The smell of oil was stronger outside. A sou-easter was blowing it shorewards. The wind through the she-oaks sounded like surf. Em lingered beneath the trees, hoping it was the surf, that the ocean was moving again. Maybe she would see heaving blue-green from the top of the hill. Em grew excited, but the smell was too strong, and the closer to the sea she drew the further away the surf sound became—it was just the sound of the wind in the she-oaks. Then from the corner of Campbell Parade, Bondi Bay spread black before her. Em walked down the street with her face averted, staring into the shop windows.

She passed a stout woman with fluffy hair that poked out either side of her head like muffs.

‘You’re bleeding!’ said the woman, with a mixture of concern and recrimination.

‘Sorry,’ said Em. She stood there holding her wrist, feeling awkward.

‘You’ll have to go to Cottonwool,’ the muff-head woman said. ‘They’ll fix you there.’

Em began to move away.

‘Did you know they won the election?!’ the woman said brightly.

Em crossed the road to get away from the shops and people. It was true that she had begun to bleed much more profusely. She was leaving a red trail all along Queen Elizabeth Drive. The ocean heaved beneath its thick coat of oil. Closer to shore it was a flat mass pimpled by the carcasses of fish and birds. Why had she come down here anyway? She could not wash her wrist in that black sea, and the showers had long been turned off. And it stank.

She walked past a brown park. A hippy was there, singing to her crystals. She looked over at Em with violet, crazed eyes.

She said, ‘You’re bleeding, aren’t you love?’ Em ignored her, and kept walking. ‘You’ll end up in Cottonwool,’ the woman called after her. ‘We all will.’

Em walked faster.

Em headed up to Ben Buckler; passed a man pissing on the Aboriginal rock carvings. He grinned at her and waved his dick around.

‘They won!’ he crowed. ‘Hooray!’

Em kept walking. West now.

There was a spot here, on the other side of the Junction, far enough away from Cottonwool, where she could set up her plate and busk. There was a pub nearby where she could sneak into the toilet and wash and rebind her wrist during breaks. The passers-by were reasonably sympathetic. She could earn 20 dollars a day if she were lucky.

But when she reached the bottom of the hill she noticed that everything had changed. The new development was complete. Everything was white, everybody was white, everybody had blonde hair. Everything was soft and muffled and clean.

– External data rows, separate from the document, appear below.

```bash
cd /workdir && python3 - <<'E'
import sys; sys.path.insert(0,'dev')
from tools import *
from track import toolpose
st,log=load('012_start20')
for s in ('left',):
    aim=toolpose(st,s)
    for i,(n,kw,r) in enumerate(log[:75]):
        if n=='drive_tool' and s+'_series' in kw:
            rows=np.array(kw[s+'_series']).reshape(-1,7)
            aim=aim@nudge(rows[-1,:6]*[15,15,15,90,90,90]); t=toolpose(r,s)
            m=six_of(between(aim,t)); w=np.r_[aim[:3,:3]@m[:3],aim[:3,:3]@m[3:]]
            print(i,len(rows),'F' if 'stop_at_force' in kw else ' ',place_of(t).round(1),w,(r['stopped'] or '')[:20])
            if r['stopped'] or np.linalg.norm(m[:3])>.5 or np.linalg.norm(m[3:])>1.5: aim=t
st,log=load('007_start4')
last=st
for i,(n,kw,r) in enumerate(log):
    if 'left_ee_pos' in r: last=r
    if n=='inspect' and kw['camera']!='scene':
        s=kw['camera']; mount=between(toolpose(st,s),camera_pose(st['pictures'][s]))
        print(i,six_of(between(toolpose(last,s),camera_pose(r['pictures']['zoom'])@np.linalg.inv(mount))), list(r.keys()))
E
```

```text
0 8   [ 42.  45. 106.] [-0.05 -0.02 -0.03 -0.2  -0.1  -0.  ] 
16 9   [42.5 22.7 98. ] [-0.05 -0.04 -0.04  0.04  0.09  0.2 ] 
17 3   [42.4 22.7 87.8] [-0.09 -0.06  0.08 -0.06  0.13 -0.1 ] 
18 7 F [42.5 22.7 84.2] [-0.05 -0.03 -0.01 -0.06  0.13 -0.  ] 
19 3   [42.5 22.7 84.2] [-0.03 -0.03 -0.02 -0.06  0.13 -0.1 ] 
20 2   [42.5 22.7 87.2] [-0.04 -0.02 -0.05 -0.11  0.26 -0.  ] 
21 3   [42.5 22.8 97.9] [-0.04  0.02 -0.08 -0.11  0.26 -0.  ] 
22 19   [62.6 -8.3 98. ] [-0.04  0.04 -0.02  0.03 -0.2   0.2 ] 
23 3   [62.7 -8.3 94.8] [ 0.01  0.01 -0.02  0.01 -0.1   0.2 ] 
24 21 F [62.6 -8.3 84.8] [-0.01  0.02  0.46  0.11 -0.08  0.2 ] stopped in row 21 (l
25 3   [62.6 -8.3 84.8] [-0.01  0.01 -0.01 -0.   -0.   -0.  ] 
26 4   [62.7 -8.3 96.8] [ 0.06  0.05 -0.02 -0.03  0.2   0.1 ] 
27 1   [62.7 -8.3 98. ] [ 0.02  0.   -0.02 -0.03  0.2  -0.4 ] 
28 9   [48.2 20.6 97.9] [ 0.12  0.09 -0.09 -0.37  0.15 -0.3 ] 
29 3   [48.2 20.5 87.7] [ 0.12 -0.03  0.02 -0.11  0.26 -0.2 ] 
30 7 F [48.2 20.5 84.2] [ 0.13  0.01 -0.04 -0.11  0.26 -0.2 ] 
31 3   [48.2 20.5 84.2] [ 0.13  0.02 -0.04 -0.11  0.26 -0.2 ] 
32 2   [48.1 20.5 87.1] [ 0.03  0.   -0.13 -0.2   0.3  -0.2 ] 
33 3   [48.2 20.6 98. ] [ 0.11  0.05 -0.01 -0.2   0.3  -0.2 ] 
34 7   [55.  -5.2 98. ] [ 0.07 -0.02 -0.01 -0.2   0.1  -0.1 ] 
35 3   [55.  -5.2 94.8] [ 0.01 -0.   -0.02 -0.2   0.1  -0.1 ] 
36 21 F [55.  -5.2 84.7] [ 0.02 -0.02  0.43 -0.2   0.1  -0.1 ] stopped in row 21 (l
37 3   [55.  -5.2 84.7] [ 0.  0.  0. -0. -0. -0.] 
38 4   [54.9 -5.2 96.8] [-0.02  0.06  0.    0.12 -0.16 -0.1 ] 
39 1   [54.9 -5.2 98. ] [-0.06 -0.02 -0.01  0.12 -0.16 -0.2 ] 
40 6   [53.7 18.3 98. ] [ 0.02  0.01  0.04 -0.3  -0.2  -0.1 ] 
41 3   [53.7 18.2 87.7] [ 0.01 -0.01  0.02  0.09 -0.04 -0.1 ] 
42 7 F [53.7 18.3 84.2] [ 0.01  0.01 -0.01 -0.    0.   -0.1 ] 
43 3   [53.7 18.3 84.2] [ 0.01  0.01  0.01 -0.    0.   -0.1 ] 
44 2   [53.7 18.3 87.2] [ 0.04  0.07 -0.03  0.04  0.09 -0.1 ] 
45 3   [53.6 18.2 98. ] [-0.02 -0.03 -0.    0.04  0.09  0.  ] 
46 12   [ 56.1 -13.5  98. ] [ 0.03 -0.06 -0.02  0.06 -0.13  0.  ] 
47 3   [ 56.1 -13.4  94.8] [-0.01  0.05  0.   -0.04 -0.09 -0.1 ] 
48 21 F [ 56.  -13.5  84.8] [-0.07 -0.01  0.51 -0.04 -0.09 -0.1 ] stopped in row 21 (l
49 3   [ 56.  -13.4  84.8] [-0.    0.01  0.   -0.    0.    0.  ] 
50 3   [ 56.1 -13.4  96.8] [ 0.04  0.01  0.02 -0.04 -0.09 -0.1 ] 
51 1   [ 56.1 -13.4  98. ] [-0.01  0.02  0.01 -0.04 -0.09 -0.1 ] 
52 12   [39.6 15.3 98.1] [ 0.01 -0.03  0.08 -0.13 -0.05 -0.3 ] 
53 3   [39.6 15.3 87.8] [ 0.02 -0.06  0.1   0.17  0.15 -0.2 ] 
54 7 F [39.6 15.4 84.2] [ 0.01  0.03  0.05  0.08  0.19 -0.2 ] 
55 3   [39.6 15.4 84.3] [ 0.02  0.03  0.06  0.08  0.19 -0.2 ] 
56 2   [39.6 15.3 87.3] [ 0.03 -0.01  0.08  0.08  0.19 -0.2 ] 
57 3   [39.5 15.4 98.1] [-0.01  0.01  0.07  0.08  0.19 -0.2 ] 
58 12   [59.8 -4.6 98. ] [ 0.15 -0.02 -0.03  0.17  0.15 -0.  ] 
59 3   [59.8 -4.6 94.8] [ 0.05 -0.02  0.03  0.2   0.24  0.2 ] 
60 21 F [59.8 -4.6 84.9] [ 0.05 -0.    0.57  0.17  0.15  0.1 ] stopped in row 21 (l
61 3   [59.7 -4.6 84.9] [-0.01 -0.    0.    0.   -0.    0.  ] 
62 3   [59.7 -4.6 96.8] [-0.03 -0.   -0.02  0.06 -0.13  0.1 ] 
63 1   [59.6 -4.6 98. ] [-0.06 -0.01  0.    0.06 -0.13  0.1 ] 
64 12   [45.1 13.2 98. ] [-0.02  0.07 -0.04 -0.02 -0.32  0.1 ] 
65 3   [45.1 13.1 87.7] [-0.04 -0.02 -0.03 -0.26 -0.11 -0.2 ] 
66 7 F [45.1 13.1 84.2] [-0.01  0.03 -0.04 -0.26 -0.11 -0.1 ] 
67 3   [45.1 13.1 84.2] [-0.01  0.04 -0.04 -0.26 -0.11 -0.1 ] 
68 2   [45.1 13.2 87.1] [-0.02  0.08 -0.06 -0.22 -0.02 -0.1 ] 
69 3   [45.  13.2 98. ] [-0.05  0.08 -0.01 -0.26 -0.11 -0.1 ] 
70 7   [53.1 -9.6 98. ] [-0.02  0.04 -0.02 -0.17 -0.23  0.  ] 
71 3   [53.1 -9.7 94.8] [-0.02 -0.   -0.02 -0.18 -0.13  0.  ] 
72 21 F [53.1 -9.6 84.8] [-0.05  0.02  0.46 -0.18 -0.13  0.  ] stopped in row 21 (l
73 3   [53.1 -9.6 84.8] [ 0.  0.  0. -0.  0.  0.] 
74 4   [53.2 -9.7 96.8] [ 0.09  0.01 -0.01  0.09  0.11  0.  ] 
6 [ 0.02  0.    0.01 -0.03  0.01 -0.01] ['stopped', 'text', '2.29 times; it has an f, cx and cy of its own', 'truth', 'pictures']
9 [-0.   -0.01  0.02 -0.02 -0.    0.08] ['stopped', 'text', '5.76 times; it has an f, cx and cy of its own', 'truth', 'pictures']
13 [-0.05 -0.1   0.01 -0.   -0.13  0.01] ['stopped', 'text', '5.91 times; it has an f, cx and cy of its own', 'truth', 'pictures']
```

Em was determined. She set up her plate and put on her shoes. She stepped onto the plate and began to dance. She tapped her shoes this way and that, but no sound came. She sang, and from her mouth issued silence. There was a softness, a thickness, a sickly sweetness in the air. It wrapped around her like a poultice, descended into the depths of her lungs. She couldn’t breathe. She saw that she had stopped bleeding. She felt nothing.

Adapted for performance by Barbara Campbell from a story by Fiona McGregor.